When my grandmother was dying, or at least when she thought she was dying, we went to see her in a hospital room. I remember the sensation of restlessness as she pulled each of us aside, no doubt trying to impart some words of wisdom before her untimely death. I don’t remember everything she said, and what I do remember is clouded by the fog of childhood. There’s a good chance that none of the memory is accurate and instead was just carefully constructed by my subconscious to help me cope with grief and depression.
Anyway, I remember her telling me I would make someone happy one day—the someone being important there, a coded message to gay me that she somehow new and affirmed my identify before I had even accepted it. For a while after her death I clung to that like a mantra or a promise. I was convinced it was something I had to do, a special task she had imparted to me. Then, in the midst of my depression, I was convinced it was an ironic curse. How could I make someone else happy when I wasn’t happy?
When I got older, I started going to therapy. When I got older, I started taking anti-depressants. Through the combination of those two factors I slowly unwravled the anxieties and insecurities that had plagued and stifled me. As cliche as it sounds, I started looking inward at who I wanted to be. Then when I went back to therapy this last year, I stopped looking only at who I wanted to be. I started looking at who I already am and who I was before the normal events of the world carved sharp edges into the softness of my body.
It was reletatively recently that I understood more of what she meant. Or rather, that she didn’t mean anything at all. I think, if anything, she recognized that part of me that I had been hiding: the person longing not to be loved but to love. In that moment she was identifying a trait in me: you’ll make someone happy because that’s ultimately what you want to do.

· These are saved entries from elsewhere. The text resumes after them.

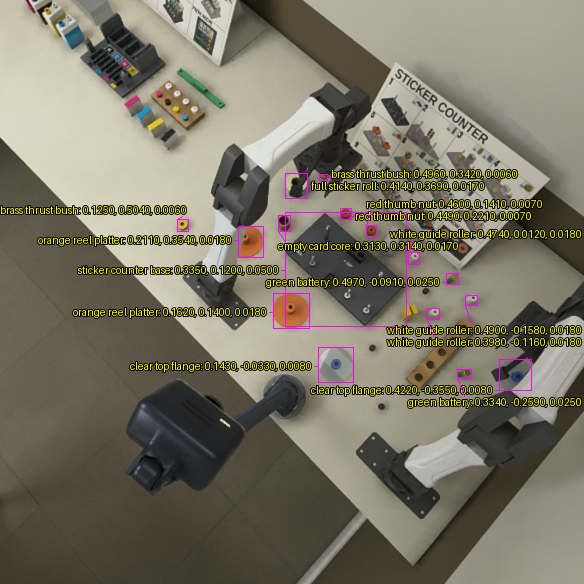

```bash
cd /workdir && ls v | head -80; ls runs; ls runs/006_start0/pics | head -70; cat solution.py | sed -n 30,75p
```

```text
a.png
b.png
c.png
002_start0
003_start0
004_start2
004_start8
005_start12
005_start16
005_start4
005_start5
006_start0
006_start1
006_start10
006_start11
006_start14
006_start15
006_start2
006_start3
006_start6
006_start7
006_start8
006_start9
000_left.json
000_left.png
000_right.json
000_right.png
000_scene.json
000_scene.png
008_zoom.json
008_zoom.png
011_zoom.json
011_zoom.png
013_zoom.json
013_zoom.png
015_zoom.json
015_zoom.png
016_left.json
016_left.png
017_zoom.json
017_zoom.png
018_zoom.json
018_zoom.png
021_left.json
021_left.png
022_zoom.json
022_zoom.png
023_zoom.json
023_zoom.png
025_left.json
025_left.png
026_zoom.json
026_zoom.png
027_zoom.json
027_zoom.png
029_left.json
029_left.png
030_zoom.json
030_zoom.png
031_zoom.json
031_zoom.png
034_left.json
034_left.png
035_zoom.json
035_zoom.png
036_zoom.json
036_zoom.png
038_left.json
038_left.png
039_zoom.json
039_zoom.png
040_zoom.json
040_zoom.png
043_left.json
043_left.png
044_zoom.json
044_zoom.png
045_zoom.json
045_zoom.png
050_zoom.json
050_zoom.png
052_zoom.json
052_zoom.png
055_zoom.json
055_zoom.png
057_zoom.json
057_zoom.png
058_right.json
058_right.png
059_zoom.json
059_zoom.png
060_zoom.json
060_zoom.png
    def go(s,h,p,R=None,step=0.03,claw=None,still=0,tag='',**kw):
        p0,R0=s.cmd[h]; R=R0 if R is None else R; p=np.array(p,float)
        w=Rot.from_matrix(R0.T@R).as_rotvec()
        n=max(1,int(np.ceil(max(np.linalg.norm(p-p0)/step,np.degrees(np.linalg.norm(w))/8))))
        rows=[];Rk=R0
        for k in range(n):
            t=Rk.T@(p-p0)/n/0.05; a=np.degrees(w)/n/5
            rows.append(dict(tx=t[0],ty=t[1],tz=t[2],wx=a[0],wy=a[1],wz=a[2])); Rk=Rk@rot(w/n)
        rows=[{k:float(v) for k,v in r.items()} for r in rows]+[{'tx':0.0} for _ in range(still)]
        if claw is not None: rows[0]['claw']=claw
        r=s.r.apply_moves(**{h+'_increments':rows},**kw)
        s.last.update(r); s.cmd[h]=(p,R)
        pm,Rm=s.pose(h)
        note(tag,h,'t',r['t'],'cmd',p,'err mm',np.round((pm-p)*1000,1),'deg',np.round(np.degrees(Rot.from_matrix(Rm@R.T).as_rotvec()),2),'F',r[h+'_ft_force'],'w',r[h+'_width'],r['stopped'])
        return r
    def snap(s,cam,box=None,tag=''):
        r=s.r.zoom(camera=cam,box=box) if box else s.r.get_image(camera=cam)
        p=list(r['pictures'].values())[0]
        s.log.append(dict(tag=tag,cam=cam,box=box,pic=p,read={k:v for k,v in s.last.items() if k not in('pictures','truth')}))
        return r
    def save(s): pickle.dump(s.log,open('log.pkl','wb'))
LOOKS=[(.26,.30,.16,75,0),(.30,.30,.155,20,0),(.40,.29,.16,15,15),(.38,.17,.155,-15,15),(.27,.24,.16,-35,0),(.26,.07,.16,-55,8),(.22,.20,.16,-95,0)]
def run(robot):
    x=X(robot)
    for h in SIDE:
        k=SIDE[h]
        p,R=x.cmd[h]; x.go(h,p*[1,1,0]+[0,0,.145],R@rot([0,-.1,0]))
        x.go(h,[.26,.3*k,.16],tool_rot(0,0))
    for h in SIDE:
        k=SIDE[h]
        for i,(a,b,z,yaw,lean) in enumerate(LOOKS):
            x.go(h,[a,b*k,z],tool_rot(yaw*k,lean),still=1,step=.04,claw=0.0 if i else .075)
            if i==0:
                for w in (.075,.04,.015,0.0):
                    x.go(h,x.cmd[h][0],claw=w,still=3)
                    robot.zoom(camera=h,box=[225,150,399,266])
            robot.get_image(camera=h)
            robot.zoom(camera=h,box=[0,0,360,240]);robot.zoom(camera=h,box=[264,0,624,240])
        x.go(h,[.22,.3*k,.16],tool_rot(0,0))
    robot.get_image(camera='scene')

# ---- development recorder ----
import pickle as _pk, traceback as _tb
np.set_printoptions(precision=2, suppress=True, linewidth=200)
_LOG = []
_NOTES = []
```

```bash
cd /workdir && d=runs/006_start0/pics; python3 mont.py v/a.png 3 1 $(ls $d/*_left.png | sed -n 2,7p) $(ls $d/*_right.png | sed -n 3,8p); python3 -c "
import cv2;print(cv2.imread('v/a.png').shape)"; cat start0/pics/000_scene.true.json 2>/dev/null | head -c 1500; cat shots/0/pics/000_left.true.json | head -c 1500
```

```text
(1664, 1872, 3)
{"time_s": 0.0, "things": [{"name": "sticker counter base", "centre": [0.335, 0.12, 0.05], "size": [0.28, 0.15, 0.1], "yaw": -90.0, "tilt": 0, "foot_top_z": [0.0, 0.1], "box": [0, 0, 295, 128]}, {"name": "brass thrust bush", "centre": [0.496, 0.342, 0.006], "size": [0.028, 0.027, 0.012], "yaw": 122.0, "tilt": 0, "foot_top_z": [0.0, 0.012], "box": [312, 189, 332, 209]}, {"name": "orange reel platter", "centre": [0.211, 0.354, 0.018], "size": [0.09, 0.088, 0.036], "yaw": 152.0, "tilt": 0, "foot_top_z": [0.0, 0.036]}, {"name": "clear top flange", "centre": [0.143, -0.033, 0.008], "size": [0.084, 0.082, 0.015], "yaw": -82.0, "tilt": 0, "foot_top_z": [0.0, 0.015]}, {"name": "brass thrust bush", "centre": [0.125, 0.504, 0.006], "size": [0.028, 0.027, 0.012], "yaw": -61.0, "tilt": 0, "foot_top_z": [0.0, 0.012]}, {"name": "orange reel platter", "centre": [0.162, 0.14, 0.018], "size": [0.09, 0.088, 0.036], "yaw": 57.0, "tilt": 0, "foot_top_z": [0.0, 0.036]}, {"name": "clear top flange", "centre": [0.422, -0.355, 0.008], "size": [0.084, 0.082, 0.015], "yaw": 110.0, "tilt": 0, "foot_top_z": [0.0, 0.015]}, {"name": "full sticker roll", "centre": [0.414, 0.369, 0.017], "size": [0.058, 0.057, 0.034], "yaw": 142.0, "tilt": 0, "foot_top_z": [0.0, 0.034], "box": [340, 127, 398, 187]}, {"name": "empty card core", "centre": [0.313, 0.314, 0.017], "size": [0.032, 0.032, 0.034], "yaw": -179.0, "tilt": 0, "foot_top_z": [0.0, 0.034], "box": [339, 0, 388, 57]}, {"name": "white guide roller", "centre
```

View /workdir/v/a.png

I woke up this morning sobbing. I woke Zach up actually and the two of us shared that space, Cookie laying between us, oblivious to our own suffering but happy to help out in anyway he could. I thought about the people that will be hurt by this administration. I thought about my friends, my family, and people I’ve never even met. I thought about trans people and people of color and immigrants and I thought about what, if anything I could do to make things better. I don’t think I have that answer, I don’t think any of us do right now.
I am certain about one thing though, I’m not going to hide my love for folks anymore. I’m going to try as hard as I can to love as much as I can. I’m going to love my partner, my friends, my family, my co-workers. I’m going to try and bring people together, to create a space that’s safe from the cruelty of the world. I’m not going to be naive about the harshness that’s out there, but I won’t let it turn me hard. I won’t let it take me under.
There’s a lot we need to do politically and culturally to change things. We can start that work soon, tomorrow really. We can demand justice, we can demand attention. We can demand that our voices be heard beyond our stacked votes or endlessly right-tilted system of government. We can protest and yell. We can refuse to comply with unjust laws. We can cut out friends and family who dare demonize someone else to make themselves feel better. We will need a hardness to do this, an edge, a resolve of stone, but right now, today at least, we can choose to find strength in our softness.